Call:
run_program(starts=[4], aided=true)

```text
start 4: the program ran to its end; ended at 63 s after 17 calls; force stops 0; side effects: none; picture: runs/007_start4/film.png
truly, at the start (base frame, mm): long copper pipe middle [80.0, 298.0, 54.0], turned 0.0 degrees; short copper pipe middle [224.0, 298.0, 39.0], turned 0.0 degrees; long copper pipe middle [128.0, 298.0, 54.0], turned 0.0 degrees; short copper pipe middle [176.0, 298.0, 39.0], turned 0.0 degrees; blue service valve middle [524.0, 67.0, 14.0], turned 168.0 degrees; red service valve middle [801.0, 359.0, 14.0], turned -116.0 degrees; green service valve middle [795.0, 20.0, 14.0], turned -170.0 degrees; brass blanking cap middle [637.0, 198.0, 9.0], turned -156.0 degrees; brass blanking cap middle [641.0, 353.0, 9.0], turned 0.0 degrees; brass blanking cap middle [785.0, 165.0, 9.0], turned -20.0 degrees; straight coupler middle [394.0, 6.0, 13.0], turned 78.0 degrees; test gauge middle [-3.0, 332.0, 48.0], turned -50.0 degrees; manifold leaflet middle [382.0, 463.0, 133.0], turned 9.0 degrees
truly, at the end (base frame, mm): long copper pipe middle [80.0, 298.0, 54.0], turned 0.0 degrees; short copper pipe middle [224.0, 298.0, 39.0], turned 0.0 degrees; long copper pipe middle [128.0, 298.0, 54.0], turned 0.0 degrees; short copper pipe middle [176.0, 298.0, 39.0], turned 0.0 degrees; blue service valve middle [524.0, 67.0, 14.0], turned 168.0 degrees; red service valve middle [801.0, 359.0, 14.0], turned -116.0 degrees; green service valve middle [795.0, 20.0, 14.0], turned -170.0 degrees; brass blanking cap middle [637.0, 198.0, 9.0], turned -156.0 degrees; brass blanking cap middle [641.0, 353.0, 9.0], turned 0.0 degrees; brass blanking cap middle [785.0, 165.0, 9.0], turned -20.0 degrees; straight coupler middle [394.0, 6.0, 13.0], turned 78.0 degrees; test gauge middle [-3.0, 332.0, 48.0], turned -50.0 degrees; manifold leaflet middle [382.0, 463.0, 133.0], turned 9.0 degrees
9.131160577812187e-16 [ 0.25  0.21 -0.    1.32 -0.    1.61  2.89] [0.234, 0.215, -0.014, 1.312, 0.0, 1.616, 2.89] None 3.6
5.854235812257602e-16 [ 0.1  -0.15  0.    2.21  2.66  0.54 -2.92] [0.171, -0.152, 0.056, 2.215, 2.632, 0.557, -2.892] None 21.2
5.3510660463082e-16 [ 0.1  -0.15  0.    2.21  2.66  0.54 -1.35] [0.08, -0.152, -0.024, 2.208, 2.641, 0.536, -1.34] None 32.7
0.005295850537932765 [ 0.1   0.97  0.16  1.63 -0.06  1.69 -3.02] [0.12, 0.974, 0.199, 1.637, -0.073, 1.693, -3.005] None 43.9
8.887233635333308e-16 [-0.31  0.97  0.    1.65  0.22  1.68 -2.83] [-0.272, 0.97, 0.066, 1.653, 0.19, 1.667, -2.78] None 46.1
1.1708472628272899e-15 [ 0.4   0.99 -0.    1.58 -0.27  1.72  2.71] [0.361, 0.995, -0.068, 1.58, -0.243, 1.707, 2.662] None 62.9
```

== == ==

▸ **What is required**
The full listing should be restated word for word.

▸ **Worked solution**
Call:
run_program(starts=[4], aided=true)

```text
start 4: the program ran to its end; ended at 63 s after 17 calls; force stops 0; side effects: none; picture: runs/007_start4/film.png
truly, at the start (base frame, mm): long copper pipe middle [80.0, 298.0, 54.0], turned 0.0 degrees; short copper pipe middle [224.0, 298.0, 39.0], turned 0.0 degrees; long copper pipe middle [128.0, 298.0, 54.0], turned 0.0 degrees; short copper pipe middle [176.0, 298.0, 39.0], turned 0.0 degrees; blue service valve middle [524.0, 67.0, 14.0], turned 168.0 degrees; red service valve middle [801.0, 359.0, 14.0], turned -116.0 degrees; green service valve middle [795.0, 20.0, 14.0], turned -170.0 degrees; brass blanking cap middle [637.0, 198.0, 9.0], turned -156.0 degrees; brass blanking cap middle [641.0, 353.0, 9.0], turned 0.0 degrees; brass blanking cap middle [785.0, 165.0, 9.0], turned -20.0 degrees; straight coupler middle [394.0, 6.0, 13.0], turned 78.0 degrees; test gauge middle [-3.0, 332.0, 48.0], turned -50.0 degrees; manifold leaflet middle [382.0, 463.0, 133.0], turned 9.0 degrees
truly, at the end (base frame, mm): long copper pipe middle [80.0, 298.0, 54.0], turned 0.0 degrees; short copper pipe middle [224.0, 298.0, 39.0], turned 0.0 degrees; long copper pipe middle [128.0, 298.0, 54.0], turned 0.0 degrees; short copper pipe middle [176.0, 298.0, 39.0], turned 0.0 degrees; blue service valve middle [524.0, 67.0, 14.0], turned 168.0 degrees; red service valve middle [801.0, 359.0, 14.0], turned -116.0 degrees; green service valve middle [795.0, 20.0, 14.0], turned -170.0 degrees; brass blanking cap middle [637.0, 198.0, 9.0], turned -156.0 degrees; brass blanking cap middle [641.0, 353.0, 9.0], turned 0.0 degrees; brass blanking cap middle [785.0, 165.0, 9.0], turned -20.0 degrees; straight coupler middle [394.0, 6.0, 13.0], turned 78.0 degrees; test gauge middle [-3.0, 332.0, 48.0], turned -50.0 degrees; manifold leaflet middle [382.0, 463.0, 133.0], turned 9.0 degrees
9.131160577812187e-16 [ 0.25  0.21 -0.    1.32 -0.    1.61  2.89] [0.234, 0.215, -0.014, 1.312, 0.0, 1.616, 2.89] None 3.6
5.854235812257602e-16 [ 0.1  -0.15  0.    2.21  2.66  0.54 -2.92] [0.171, -0.152, 0.056, 2.215, 2.632, 0.557, -2.892] None 21.2
5.3510660463082e-16 [ 0.1  -0.15  0.    2.21  2.66  0.54 -1.35] [0.08, -0.152, -0.024, 2.208, 2.641, 0.536, -1.34] None 32.7
0.005295850537932765 [ 0.1   0.97  0.16  1.63 -0.06  1.69 -3.02] [0.12, 0.974, 0.199, 1.637, -0.073, 1.693, -3.005] None 43.9
8.887233635333308e-16 [-0.31  0.97  0.    1.65  0.22  1.68 -2.83] [-0.272, 0.97, 0.066, 1.653, 0.19, 1.667, -2.78] None 46.1
1.1708472628272899e-15 [ 0.4   0.99 -0.    1.58 -0.27  1.72  2.71] [0.361, 0.995, -0.068, 1.58, -0.243, 1.707, 2.662] None 62.9
```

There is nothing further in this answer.